- Nickname: Skane
- Skane Township Location in Minnesota and the United States Skane Township Skane Township (the United States)
- Coordinates: 48°40′14″N 96°59′13″W﻿ / ﻿48.67056°N 96.98694°W
- Country: United States
- State: Minnesota
- County: Kittson

Area
- • Total: 35.4 sq mi (92 km^{2})
- • Land: 35.344 sq mi (91.54 km^{2})
- • Water: 0.056 sq mi (0.15 km^{2})
- Elevation: 807 ft (246 m)

Population
- • Estimate (2022): 73
- Time zone: UTC-6 (Central (CST))
- • Summer (DST): UTC-5 (CDT)
- FIPS code: 27-60646
- GNIS feature ID: 0665626

= Skane Township, Kittson County, Minnesota =

Township in Minnesota, United States

Skane Township is a township in Kittson County, Minnesota, United States. The population as of 2022 is 73.

Skane Township was organized in 1887, and named after Scania, in Sweden.

==Geography==
According to Sperling's BestPlaces, the township has a total area of 35.4 square miles, all but 0.056 square mile land.

==Demographics==

As of 2022, 73 people were living in the township. The racial makeup of the township was 98.5% Non-Hispanic White and 1.5% Black or African American.

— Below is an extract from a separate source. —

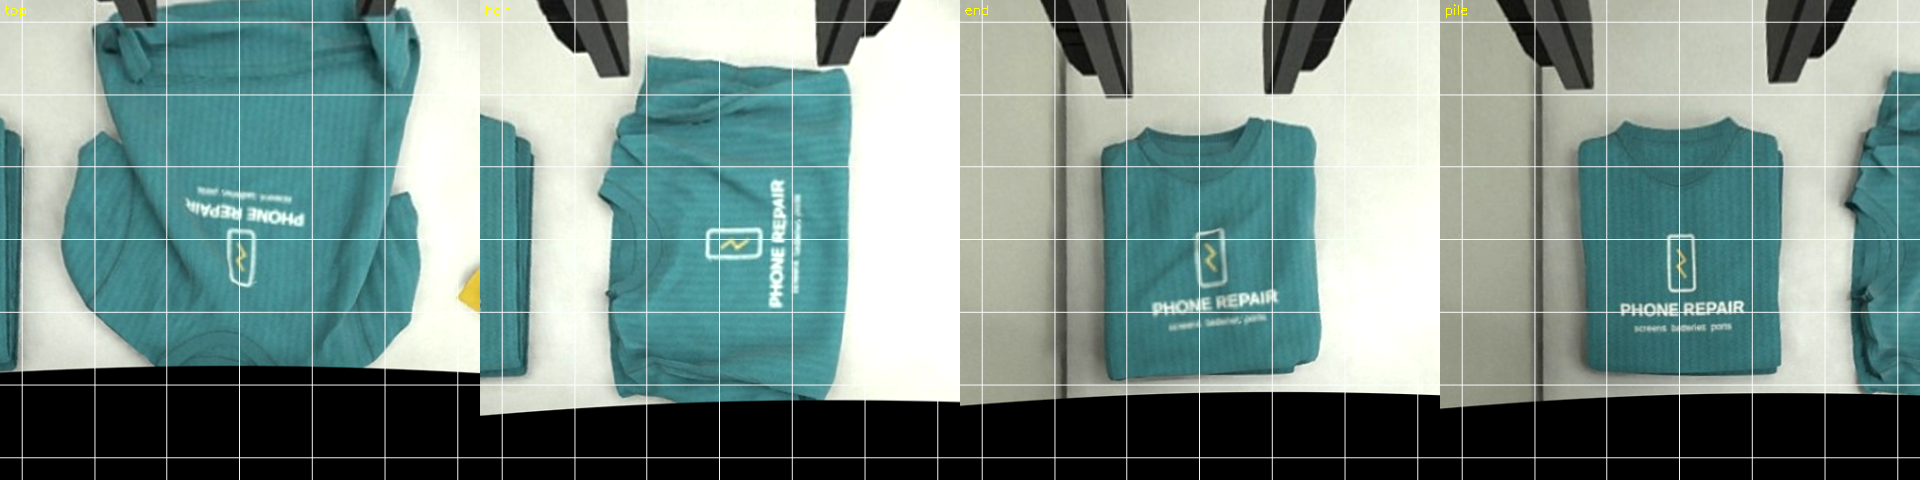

In 2000, there were 22 households, out of which 54.5% had children under the age of 18 living with them, 72.7% were married couples living together, and 22.7% were non-families. 22.7% of all households were made up of individuals, and none had someone living alone who was 65 years of age or older. The average household size was 2.95 and the average family size was 3.53.

The 2000 population was spread out, with 33.8% under the age of 18, 10.8% from 18 to 24, 26.2% from 25 to 44, 26.2% from 45 to 64, and 3.1% who were 65 years of age or older. The median age was 33 years. For every 100 females, there were 109.7 males. For every 100 females age 18 and over, there were 138.9 males.

The median income for a household in the township in 2000 was $40,833, and the median income for a family was $58,125. Males had a median income of $25,625 versus $21,250 for females. The per capita income for the township was $22,098. There were no families and 4.3% of the population living below the poverty line, including no under eighteens and none of those over 64.

As of 2015, over 90% of the inhabitants are religious Christians. The nearly 60% Lutheran community is particularly large. The second largest community is the Catholic community at 11% of the population. There are no reported Jews, Muslims, or followers of Eastern Religions currently living in the township.